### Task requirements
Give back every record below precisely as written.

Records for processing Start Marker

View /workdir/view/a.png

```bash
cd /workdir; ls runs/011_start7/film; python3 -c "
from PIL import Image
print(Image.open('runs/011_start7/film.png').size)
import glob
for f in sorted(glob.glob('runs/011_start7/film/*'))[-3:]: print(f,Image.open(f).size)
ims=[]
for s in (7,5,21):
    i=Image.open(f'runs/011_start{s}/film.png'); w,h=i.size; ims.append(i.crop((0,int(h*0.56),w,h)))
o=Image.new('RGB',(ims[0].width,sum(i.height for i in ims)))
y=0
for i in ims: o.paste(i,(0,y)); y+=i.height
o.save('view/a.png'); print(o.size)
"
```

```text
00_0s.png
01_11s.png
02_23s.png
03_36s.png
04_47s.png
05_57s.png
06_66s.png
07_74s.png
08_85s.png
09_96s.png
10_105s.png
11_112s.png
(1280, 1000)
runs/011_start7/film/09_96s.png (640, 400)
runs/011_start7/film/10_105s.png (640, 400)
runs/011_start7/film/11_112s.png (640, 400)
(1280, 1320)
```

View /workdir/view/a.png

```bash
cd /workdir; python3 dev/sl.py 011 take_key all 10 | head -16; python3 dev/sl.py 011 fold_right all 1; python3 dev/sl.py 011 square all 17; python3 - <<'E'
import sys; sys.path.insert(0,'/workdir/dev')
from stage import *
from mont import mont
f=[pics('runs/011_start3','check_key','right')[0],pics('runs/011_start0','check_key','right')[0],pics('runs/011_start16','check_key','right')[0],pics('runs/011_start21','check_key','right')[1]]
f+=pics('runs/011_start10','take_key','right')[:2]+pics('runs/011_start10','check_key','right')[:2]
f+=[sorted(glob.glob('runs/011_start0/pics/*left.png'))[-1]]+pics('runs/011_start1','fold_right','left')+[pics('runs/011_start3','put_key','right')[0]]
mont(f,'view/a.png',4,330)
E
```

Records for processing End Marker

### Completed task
View /workdir/view/a.png

```bash
cd /workdir; ls runs/011_start7/film; python3 -c "
from PIL import Image
print(Image.open('runs/011_start7/film.png').size)
import glob
for f in sorted(glob.glob('runs/011_start7/film/*'))[-3:]: print(f,Image.open(f).size)
ims=[]
for s in (7,5,21):
    i=Image.open(f'runs/011_start{s}/film.png'); w,h=i.size; ims.append(i.crop((0,int(h*0.56),w,h)))
o=Image.new('RGB',(ims[0].width,sum(i.height for i in ims)))
y=0
for i in ims: o.paste(i,(0,y)); y+=i.height
o.save('view/a.png'); print(o.size)
"
```

```text
00_0s.png
01_11s.png
02_23s.png
03_36s.png
04_47s.png
05_57s.png
06_66s.png
07_74s.png
08_85s.png
09_96s.png
10_105s.png
11_112s.png
(1280, 1000)
runs/011_start7/film/09_96s.png (640, 400)
runs/011_start7/film/10_105s.png (640, 400)
runs/011_start7/film/11_112s.png (640, 400)
(1280, 1320)
```

View /workdir/view/a.png

```bash
cd /workdir; python3 dev/sl.py 011 take_key all 10 | head -16; python3 dev/sl.py 011 fold_right all 1; python3 dev/sl.py 011 square all 17; python3 - <<'E'
import sys; sys.path.insert(0,'/workdir/dev')
from stage import *
from mont import mont
f=[pics('runs/011_start3','check_key','right')[0],pics('runs/011_start0','check_key','right')[0],pics('runs/011_start16','check_key','right')[0],pics('runs/011_start21','check_key','right')[1]]
f+=pics('runs/011_start10','take_key','right')[:2]+pics('runs/011_start10','check_key','right')[:2]
f+=[sorted(glob.glob('runs/011_start0/pics/*left.png'))[-1]]+pics('runs/011_start1','fold_right','left')+[pics('runs/011_start3','put_key','right')[0]]
mont(f,'view/a.png',4,330)
E
```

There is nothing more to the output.